All my tests are passing, all the code is clean (i swear!). Now let me create that sweet new branch for implementing that user management.

So I hop right into the documentation.

Me: Full example. Perfect! Let's see... ahaa, should be easy to implement.

Narrator: It was not easy to implement.

After 3 hours it is all set and done. Database working, routes are protected. The code is not so clean but working. I'm proud. Now that everything is working and the manual testing is going great, time to update the tests, so the refactoring of the code won't break anything.

Narrator: It was already broken

I'm starting the tests, surely the user ones will break, but all the other stuff should be fine.

User Test (8/8) failed. Yeah fine, this is what I expected.

Accounts Test (5/5) failed. Weird...

Transaction Tests (12/12) failed. All of them?! How can this be?!

As always, let's first check the error messages. Something like greenlet_spawn has not been called. *Googling...*, alright that doesn't say anything, but there are some solutions I can understand.

doesn't get it at all

Narrator: He didn't understand it at all

It just does not make any sense. How can it be, that my code is running just fine, when I'm testing it with Postman, but as soon as I run the tests, everything just breaks?!?!?!?!

At least I know that it has something to do with asynchronous. So time to go back to the full example in the docs.

To work with your DBMS, you'll need to install the corresponding asyncio driver. The common choices are:

Aha! I'm now using an asynchronous driver now. Now I wish I knew why my tests still were broken.

So again, let me fish in the dark, by just simply googling for pytest async tests. The results are showing up. Nothing I can make any sense of. Dang, it!

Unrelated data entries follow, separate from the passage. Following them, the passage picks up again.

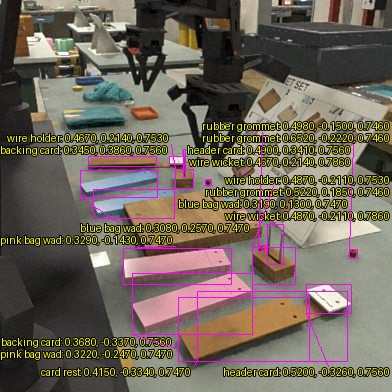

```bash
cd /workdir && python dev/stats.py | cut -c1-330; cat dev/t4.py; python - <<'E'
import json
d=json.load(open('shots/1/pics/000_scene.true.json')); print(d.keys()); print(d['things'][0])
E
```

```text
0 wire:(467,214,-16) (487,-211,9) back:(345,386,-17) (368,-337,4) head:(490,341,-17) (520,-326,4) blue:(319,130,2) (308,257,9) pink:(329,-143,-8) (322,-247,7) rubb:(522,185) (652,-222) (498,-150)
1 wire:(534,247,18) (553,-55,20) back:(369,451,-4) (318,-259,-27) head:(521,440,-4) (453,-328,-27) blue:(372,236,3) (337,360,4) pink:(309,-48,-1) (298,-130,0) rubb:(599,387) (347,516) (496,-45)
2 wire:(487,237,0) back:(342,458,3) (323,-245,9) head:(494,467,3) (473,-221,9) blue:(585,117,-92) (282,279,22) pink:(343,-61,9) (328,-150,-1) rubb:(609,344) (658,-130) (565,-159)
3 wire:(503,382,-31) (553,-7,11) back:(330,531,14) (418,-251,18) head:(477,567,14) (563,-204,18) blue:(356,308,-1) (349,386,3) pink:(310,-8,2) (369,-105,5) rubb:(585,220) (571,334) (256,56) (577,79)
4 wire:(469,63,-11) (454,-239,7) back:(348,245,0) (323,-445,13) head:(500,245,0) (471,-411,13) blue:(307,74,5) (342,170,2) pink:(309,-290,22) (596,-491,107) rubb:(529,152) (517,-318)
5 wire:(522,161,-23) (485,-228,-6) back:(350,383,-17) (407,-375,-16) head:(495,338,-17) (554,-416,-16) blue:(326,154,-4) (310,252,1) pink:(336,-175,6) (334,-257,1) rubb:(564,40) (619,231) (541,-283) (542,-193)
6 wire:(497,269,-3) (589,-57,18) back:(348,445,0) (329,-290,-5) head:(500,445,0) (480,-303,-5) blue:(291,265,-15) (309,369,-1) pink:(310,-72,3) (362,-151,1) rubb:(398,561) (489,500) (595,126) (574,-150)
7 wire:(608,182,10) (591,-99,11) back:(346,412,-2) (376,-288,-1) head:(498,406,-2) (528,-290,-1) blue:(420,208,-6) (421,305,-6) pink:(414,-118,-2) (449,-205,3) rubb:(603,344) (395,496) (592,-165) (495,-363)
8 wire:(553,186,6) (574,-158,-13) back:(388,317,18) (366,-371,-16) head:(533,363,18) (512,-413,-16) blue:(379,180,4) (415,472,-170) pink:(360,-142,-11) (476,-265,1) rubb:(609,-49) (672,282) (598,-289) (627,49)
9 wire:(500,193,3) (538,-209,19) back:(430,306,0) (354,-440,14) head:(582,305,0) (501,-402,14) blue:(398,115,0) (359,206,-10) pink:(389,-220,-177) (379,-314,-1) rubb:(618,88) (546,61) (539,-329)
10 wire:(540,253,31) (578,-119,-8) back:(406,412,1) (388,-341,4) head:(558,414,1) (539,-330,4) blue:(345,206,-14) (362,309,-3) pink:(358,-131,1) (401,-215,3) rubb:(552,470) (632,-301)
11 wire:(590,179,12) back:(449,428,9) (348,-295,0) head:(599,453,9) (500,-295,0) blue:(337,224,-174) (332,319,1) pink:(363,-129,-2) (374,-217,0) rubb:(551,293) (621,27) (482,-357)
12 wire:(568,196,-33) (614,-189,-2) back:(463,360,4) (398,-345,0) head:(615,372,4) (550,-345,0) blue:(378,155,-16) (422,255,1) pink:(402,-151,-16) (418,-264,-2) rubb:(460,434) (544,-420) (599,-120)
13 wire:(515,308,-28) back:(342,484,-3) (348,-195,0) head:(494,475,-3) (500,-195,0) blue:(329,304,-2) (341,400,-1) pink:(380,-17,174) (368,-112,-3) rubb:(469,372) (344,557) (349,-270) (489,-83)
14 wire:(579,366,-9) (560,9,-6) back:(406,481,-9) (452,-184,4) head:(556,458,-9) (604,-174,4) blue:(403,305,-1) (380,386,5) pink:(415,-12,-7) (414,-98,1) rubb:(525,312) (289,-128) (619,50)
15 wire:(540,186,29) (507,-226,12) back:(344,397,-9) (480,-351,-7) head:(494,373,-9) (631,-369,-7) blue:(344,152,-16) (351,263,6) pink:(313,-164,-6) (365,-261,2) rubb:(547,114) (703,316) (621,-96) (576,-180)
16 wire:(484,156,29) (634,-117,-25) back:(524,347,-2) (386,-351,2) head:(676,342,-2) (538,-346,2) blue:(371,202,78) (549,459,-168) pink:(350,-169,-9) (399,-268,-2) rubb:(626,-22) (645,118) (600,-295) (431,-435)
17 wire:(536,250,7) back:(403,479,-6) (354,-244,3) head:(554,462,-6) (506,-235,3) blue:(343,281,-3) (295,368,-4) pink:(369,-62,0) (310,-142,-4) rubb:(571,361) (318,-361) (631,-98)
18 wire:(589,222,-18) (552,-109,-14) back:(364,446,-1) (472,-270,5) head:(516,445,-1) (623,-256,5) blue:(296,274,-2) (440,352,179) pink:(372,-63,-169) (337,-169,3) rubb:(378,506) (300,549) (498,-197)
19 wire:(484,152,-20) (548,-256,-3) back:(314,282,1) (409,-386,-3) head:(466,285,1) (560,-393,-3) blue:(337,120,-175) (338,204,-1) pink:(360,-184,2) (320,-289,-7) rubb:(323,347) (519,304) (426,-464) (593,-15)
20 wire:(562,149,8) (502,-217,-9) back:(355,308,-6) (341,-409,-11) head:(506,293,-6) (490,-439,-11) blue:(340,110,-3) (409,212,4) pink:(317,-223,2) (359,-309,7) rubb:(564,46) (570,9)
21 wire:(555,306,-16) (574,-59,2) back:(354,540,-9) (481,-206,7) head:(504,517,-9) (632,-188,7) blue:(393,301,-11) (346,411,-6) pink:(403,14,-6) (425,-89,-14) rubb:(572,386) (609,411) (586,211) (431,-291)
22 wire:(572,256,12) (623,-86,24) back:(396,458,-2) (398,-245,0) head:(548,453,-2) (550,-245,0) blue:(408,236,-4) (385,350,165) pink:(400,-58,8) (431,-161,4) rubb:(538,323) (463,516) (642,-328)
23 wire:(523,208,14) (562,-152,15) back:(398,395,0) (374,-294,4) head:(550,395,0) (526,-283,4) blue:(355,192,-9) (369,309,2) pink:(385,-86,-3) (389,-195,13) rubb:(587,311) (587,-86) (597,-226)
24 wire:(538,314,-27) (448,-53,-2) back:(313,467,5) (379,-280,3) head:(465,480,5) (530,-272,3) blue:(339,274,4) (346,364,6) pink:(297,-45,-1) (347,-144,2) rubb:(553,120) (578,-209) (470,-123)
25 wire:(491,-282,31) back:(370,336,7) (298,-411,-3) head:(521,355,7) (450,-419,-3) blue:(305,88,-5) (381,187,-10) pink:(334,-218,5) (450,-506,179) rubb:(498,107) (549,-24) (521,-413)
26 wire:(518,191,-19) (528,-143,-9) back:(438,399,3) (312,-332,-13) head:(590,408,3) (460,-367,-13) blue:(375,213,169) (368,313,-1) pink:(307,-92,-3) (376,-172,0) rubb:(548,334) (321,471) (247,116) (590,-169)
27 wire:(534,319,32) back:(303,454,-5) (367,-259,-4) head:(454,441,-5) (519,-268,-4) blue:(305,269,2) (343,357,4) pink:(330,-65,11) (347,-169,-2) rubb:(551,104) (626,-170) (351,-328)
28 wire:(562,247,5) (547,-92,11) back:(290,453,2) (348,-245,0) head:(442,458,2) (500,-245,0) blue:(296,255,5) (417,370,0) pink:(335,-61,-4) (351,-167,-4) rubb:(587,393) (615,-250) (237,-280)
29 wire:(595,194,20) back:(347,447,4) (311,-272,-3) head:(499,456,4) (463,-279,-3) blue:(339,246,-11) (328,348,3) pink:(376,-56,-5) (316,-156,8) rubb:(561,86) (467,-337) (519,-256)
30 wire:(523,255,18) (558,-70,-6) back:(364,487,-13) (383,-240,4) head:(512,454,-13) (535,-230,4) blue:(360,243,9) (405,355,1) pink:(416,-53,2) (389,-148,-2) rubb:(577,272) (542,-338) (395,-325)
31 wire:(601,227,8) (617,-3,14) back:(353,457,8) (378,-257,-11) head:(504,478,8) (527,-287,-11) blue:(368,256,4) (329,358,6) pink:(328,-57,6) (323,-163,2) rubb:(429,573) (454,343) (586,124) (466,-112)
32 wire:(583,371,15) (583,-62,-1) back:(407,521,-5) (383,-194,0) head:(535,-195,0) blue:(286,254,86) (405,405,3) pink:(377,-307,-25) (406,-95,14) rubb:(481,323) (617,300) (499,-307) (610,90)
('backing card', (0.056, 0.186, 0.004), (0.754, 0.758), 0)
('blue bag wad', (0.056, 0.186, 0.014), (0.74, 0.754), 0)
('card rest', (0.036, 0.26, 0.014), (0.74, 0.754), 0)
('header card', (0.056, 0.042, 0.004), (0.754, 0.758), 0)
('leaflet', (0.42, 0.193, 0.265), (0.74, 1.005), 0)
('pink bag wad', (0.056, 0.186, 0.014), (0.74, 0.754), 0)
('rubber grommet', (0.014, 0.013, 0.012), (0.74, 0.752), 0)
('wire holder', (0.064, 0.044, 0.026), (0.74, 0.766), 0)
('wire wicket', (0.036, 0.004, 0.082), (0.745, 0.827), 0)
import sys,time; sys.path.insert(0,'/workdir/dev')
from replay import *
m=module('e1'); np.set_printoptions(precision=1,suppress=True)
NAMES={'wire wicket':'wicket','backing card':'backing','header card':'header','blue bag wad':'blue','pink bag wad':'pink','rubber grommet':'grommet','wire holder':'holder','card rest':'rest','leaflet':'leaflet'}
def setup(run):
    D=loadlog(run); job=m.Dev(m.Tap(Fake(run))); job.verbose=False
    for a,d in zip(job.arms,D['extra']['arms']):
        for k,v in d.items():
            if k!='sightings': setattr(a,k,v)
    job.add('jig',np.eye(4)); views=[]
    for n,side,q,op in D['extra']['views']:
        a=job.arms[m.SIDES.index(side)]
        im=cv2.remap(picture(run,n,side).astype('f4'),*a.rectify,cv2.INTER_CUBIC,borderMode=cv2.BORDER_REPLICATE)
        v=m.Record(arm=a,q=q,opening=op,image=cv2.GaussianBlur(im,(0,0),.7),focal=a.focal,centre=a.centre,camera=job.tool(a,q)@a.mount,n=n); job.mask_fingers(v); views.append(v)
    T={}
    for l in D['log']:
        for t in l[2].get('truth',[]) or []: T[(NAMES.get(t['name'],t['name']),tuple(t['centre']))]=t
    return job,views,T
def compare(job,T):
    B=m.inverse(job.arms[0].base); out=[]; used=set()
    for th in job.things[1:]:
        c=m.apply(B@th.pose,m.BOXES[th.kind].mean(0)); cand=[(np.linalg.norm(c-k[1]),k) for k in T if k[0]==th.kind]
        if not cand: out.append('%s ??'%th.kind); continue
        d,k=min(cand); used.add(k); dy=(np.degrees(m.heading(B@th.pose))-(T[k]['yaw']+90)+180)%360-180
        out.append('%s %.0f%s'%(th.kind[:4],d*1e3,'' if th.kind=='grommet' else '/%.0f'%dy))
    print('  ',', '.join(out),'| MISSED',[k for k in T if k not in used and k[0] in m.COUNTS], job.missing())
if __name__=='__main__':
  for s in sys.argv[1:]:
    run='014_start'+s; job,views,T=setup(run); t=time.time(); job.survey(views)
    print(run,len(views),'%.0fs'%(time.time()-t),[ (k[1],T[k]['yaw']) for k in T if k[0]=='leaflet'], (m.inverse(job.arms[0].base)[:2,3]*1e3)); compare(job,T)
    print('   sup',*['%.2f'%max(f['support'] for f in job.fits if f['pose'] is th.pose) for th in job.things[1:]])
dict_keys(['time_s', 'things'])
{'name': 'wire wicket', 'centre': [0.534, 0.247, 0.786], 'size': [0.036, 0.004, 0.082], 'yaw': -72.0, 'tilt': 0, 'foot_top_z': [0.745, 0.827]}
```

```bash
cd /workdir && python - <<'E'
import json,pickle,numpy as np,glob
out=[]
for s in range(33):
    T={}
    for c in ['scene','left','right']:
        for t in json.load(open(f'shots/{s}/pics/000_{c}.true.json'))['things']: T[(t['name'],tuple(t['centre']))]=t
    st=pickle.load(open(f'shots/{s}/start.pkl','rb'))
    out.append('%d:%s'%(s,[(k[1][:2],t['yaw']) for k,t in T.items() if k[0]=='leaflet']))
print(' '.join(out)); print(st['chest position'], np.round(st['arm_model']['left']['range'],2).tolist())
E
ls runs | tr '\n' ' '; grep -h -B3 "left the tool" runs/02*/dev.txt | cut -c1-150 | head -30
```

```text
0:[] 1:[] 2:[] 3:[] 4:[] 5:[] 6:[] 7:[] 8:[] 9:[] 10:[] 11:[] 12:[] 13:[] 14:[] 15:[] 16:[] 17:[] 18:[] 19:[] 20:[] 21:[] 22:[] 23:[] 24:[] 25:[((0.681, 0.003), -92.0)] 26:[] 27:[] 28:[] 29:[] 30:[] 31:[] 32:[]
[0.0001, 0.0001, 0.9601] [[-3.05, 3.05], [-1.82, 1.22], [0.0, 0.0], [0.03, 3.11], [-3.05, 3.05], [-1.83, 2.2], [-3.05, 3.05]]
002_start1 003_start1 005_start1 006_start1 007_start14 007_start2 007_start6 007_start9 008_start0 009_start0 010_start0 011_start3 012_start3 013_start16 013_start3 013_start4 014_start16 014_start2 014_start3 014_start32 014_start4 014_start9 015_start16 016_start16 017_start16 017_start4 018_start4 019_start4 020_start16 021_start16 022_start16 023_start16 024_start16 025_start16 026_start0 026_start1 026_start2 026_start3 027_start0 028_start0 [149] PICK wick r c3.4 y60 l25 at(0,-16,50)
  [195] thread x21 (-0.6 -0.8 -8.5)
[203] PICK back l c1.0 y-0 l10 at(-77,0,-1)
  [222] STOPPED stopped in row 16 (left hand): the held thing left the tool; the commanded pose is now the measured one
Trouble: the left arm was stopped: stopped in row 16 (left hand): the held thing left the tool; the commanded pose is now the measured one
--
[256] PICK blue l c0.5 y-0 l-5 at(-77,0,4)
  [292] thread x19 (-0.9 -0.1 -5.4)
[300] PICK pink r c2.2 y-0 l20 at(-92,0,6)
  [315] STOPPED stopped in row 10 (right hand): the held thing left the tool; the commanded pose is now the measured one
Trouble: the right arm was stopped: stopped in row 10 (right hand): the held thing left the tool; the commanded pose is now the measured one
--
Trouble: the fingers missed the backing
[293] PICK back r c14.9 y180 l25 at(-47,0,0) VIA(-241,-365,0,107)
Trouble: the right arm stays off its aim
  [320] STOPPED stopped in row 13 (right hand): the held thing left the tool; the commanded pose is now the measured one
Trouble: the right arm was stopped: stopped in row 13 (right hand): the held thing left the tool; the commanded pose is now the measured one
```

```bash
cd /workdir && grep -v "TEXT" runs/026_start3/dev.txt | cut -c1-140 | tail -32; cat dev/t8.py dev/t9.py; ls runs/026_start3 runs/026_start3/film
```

Alright since I'm using an asynchronous driver, this probably means it has something to do with the database, let's check sqlalchemy's docs for this.

Will you look at that?! It makes a bit more sense here. Great. Let's use some of their examples and adjust my code.

Narrator: Nope, this was not the solution

Error: [!] Object '<User at 0x7f12bc185a90>' is already attached to session '1' (this is '2')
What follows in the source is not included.